Denrées alimentaires : le Cameroun redoute une flambée des prix suite à la fermeture de la frontière nigériane

Afriquinfos Editeur 7 Vues
2 Min de Lecture

"Ce que nous craignons par-dessus tout, ça porte sur les événements au Nigeria", a soufflé à Xinhua un responsable du ministère du Commerce au lendemain d'une réunion organisée lundi par le chef de ce département ministériel, Luc Magloire Mbarga Atangana, avec les opérateurs économiques camerounais sur les mesures préventives élaborées contre la spéculation redoutée.

Convaincu qu'"il y aura une flambée des prix des denrées alimentaires au Nigeria à cause de la suppression des subventions des prix de l'essence", ce responsable a estimé que "cela risque de déteindre sur les prix des mêmes produits au Cameroun".

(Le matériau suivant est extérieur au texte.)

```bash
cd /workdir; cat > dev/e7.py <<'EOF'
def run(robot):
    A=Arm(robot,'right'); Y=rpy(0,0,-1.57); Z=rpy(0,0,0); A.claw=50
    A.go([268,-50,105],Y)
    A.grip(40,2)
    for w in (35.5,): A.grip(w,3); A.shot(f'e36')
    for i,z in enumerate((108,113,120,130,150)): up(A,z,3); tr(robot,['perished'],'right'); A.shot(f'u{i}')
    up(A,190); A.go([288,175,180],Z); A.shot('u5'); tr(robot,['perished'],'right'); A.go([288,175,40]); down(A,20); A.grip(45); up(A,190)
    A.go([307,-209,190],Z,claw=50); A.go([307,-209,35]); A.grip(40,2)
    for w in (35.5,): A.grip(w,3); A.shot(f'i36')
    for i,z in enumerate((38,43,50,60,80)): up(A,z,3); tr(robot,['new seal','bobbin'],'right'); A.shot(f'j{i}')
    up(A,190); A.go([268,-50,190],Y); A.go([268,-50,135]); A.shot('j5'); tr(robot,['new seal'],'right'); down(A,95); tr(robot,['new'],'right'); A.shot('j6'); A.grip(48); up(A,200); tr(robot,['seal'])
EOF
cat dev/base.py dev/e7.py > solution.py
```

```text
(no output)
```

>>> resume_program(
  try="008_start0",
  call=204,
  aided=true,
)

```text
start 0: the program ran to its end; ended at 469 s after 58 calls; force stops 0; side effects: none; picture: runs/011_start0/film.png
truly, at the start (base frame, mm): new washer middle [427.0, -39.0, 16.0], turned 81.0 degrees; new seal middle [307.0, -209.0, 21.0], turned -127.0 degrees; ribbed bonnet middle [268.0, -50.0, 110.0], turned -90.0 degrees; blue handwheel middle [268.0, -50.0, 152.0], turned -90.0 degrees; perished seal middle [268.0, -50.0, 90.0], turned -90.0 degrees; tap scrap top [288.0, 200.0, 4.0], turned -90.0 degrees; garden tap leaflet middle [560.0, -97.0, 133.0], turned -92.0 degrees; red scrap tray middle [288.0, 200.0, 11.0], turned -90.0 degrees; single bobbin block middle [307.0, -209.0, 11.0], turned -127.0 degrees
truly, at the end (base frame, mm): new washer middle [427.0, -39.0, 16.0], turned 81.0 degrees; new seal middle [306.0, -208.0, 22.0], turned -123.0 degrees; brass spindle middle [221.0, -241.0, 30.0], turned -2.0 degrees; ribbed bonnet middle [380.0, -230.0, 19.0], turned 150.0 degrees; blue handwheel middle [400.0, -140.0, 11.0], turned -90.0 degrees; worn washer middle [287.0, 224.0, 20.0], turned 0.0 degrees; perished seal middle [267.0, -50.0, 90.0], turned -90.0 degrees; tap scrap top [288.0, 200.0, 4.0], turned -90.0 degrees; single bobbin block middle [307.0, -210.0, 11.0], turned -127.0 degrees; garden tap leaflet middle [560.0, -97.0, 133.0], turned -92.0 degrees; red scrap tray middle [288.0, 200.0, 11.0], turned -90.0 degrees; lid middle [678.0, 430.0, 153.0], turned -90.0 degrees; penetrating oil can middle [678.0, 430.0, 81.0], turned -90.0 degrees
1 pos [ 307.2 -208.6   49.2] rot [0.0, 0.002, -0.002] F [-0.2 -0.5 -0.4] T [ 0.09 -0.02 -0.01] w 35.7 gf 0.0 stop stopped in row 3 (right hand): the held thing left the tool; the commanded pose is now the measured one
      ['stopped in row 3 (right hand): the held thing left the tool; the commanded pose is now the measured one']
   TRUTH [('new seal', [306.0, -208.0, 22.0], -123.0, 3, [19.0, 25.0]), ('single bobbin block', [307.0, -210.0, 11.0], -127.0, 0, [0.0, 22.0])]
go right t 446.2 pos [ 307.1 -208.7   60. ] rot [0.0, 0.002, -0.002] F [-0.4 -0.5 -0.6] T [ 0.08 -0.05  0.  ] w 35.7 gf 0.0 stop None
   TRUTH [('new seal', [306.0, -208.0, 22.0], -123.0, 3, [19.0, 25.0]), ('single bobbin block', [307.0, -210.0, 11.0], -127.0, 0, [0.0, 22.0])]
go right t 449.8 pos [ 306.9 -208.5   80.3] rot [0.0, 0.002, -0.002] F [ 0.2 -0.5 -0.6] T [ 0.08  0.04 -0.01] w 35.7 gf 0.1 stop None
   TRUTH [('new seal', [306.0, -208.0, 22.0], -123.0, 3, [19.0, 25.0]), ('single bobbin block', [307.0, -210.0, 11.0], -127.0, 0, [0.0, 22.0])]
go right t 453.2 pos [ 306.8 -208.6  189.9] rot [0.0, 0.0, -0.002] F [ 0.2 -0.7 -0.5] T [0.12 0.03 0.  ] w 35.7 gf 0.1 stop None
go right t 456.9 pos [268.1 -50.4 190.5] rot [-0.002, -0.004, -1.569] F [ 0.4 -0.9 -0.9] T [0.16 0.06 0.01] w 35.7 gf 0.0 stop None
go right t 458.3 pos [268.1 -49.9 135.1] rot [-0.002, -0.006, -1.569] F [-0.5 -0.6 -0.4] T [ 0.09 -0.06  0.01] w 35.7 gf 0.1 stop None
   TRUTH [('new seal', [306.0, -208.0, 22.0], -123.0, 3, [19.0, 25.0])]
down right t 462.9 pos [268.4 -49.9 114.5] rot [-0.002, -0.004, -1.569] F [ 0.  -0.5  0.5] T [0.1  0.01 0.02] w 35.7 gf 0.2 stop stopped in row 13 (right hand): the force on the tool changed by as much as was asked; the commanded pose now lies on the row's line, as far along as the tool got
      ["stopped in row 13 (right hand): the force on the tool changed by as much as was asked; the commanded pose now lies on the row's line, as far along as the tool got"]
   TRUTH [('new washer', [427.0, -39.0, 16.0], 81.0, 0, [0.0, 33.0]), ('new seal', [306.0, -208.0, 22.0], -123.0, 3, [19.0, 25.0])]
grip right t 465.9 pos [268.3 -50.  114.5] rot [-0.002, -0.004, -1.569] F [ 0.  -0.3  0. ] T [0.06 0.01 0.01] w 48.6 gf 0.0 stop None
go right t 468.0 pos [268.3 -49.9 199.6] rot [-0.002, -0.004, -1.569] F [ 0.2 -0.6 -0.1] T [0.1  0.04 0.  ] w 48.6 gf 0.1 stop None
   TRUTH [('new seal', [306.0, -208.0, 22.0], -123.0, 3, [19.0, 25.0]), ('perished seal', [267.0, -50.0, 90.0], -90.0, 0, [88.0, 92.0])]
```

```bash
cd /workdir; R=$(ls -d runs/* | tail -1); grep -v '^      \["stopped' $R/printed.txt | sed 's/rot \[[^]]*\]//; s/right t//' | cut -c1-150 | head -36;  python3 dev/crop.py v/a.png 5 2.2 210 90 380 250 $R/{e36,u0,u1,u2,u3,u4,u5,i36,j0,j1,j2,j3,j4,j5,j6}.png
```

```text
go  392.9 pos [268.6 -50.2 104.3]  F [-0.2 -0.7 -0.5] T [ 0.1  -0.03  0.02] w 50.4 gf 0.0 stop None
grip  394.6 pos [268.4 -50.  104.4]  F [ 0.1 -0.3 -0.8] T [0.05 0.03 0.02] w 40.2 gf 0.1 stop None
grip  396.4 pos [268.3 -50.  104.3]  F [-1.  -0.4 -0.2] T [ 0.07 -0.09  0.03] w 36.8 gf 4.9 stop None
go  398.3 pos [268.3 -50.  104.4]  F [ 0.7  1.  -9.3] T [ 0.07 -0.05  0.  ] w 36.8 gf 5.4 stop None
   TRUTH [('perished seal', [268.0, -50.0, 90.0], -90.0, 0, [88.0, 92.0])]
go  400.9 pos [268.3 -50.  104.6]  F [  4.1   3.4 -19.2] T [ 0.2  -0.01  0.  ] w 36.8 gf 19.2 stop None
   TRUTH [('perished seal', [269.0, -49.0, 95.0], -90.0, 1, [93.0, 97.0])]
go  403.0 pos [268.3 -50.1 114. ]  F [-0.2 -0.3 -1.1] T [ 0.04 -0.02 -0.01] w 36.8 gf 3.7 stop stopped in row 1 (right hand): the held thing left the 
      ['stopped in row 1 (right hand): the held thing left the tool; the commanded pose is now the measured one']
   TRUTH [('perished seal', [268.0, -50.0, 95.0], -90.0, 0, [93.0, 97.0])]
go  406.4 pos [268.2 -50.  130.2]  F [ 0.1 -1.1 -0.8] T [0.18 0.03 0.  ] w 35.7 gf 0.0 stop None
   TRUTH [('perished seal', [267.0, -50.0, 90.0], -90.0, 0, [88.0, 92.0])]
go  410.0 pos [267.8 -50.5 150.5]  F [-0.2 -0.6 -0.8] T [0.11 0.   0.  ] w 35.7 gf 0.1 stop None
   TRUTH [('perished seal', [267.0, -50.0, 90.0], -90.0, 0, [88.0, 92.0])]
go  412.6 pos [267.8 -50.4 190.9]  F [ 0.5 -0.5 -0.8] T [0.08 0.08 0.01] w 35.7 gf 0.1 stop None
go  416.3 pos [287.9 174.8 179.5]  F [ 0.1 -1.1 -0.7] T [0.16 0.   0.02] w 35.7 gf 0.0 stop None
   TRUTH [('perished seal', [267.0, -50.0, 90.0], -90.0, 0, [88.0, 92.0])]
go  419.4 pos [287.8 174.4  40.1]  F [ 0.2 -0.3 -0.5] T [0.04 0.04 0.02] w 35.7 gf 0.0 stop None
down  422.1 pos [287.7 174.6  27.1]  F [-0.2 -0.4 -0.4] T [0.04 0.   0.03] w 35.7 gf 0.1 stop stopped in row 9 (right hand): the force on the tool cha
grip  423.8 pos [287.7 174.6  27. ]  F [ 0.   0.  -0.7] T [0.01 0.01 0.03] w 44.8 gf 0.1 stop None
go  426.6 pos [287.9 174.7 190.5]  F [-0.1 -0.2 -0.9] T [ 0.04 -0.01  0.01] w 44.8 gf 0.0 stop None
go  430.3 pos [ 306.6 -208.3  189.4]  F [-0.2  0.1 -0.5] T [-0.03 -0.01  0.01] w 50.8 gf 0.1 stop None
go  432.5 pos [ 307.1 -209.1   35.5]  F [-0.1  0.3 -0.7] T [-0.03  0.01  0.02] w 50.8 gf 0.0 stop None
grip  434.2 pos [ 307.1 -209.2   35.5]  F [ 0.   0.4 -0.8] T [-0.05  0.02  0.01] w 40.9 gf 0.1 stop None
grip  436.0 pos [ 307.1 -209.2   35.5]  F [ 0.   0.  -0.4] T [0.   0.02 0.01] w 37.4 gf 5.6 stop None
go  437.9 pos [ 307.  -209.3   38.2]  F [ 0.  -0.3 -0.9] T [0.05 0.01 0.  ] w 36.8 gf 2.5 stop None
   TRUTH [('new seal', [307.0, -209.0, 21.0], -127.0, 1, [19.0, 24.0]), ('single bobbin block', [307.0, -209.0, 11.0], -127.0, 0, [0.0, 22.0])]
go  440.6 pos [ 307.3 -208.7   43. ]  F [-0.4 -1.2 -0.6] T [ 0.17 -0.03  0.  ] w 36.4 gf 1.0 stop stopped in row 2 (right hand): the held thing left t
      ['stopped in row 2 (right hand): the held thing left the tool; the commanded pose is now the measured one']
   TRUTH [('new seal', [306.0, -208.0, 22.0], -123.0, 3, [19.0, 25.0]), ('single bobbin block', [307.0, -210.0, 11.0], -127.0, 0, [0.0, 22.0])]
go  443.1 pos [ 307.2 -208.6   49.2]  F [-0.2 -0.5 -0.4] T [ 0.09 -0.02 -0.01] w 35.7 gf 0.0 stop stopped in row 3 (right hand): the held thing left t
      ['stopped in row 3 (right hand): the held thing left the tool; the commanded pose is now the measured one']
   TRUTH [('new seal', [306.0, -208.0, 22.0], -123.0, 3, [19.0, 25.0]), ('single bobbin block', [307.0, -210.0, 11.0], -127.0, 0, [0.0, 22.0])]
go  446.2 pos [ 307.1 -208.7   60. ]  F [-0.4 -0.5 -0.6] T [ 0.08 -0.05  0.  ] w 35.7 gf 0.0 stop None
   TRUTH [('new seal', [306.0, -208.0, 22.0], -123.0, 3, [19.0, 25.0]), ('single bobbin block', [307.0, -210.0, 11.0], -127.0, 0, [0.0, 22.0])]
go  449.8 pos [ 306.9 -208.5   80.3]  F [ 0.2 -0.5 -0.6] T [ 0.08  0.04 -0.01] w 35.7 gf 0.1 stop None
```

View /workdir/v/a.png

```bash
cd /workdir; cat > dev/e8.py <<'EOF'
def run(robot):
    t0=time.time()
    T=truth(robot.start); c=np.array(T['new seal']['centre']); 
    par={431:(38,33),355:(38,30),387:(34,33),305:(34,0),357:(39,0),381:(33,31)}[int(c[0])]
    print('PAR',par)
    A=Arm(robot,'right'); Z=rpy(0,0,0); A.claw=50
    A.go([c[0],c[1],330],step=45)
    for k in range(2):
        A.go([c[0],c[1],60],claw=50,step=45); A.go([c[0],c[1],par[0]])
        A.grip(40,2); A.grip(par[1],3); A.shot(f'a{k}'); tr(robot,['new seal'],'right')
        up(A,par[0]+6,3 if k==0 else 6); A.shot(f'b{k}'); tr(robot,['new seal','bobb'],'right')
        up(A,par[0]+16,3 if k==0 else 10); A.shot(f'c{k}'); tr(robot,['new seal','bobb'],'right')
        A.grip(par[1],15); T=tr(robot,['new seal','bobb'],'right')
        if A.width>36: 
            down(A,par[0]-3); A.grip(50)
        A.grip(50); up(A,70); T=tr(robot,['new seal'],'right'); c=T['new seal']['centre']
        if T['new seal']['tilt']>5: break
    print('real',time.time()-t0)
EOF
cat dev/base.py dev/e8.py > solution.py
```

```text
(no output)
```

Bien plus, "si le Nigeria commence à aspirer les ressources actuelles du Cameroun, il y aura une spéculation qui sera difficile à maîtriser".

Mais lors de la réunion de lundi, le ministre du Commerce Mbarga Atangana a laissé entendre que le Cameroun disposait de " réserves suffisantes pour pouvoir alimenter l'ensemble du marché" national.

Face à une production locale inférieure à la demande, ce pays d' Afrique centrale est pourtant poussé à se livrer à des importations massives à coups de centaines milliards de francs CFA de produits alimentaires tels que le riz, le blé, le maïs, le sucre, etc.

Dans le même temps toutefois, le Nigeria se ravitaille en vivres frais et secs sur les marchés frontaliers des régions septentrionales camerounaises (Extrême-Nord, Nord et Adamaoua), grand bassin de production agricole doté d'unités de transformation industrielle comme la Société de développement du coton (SODECOTON) et la Société d'expansion et de modernisation de la riziculture de Yagoua (SEMRY).

Les échanges commerciaux entre les deux pays sont davantage informels et la contrebande y tient une place importante. Pour le ministre du Commerce, les ventes promotionnelles annoncées qui sont déjà courantes à Yaoundé, servent à approvisionner les populations des trois régions citées afin d'éviter les pénuries et la spéculation.